Over the next 6 months she had an operation every 6 weeks but in those 6 week gaps she didnt experience any symptoms,- the operations werent always the same, they would be to relocate the shunt from one side of her head to the other, front or back its been in all positions, then its had valves swapped etc. By this time she was told to leave university because they cant have her being ill unless she can provide a medical letter stating that she had been free from faints for some time.
Operation number 8 they decided to do the decompression surgery, again all went fine with this and 6 weeks later she gets ill again. Now by ill i dont mean headaches, the headaches she would be happy with although they are severe enough for her to be bed bound alot of the time its the fainting that worries her/us the most, the whole time this was happening iv'e found her unconscious in many different scenarios and each time i walked in on her id look around and think to myself, what if she landed that way? what if she hit her head on that?.
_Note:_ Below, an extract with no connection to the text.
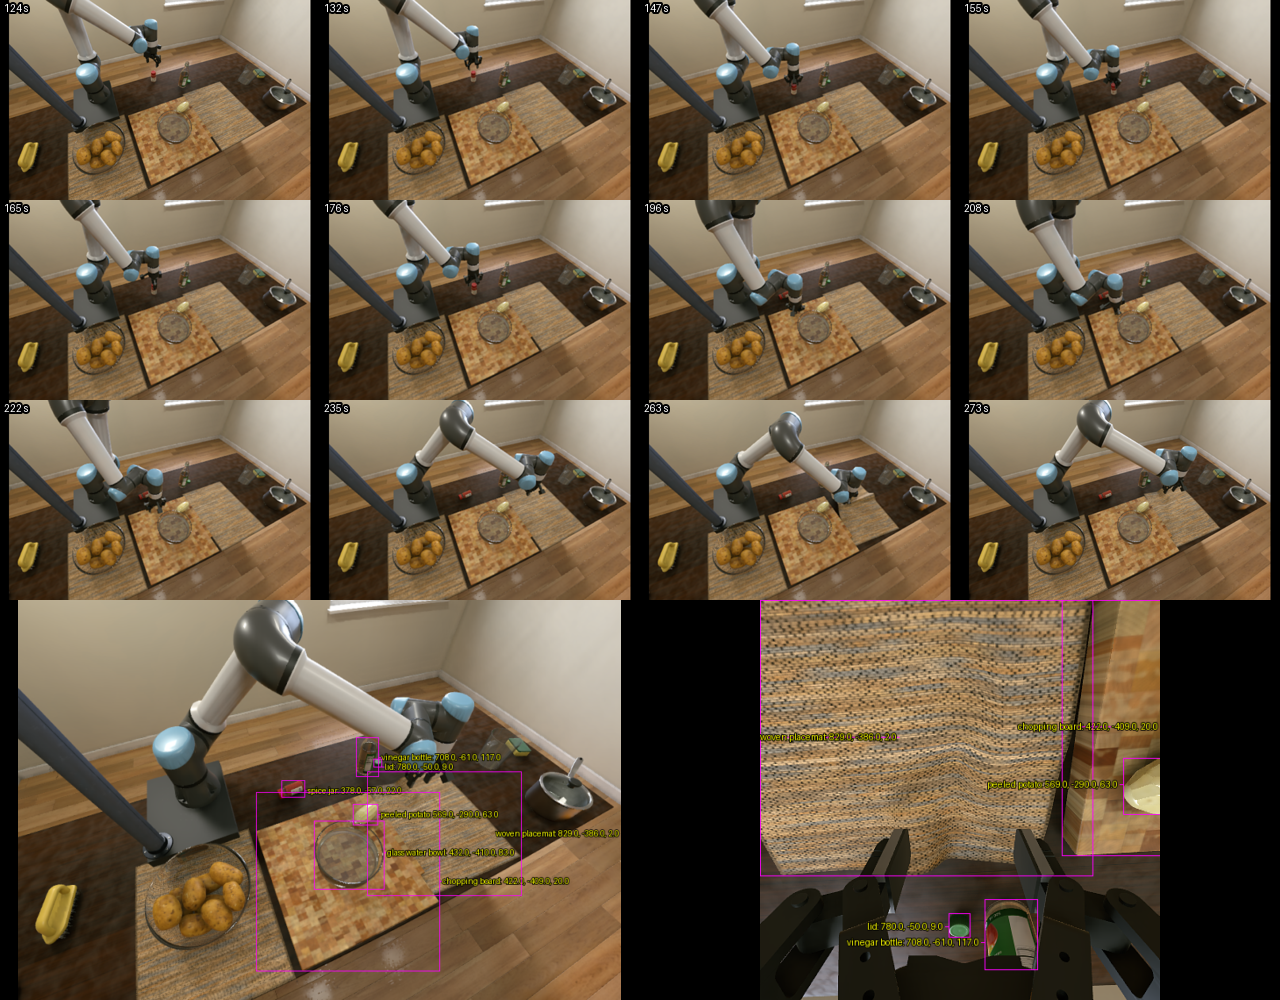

She had the shunt renewed yet again which bought us 6 weeks and they re positioned it by this time as im sure you have already realised we started using the 6 weeks as a relief point, if she made it past the 6 weeks without symptoms then its the best thing that could happen, a sign that we are getting somewhere.
I was in work one day and i get a phone call that she had been rushed to hospital, she had fallen down the stairs, she told me she was cold so she went upstairs to get a jumper and thats all she could remember next thing she knows she was at the bottom of the stairs in a tangle, luckily she had only badly bruised her arms/legs but as i knew sat there waiting to hear from the doctor, she could of jolted and snapped the shunt etc so off to walton we went. He revisited the shunt site again, made sure it was draining and did a series of xrays down the piping, let her go home a few days later.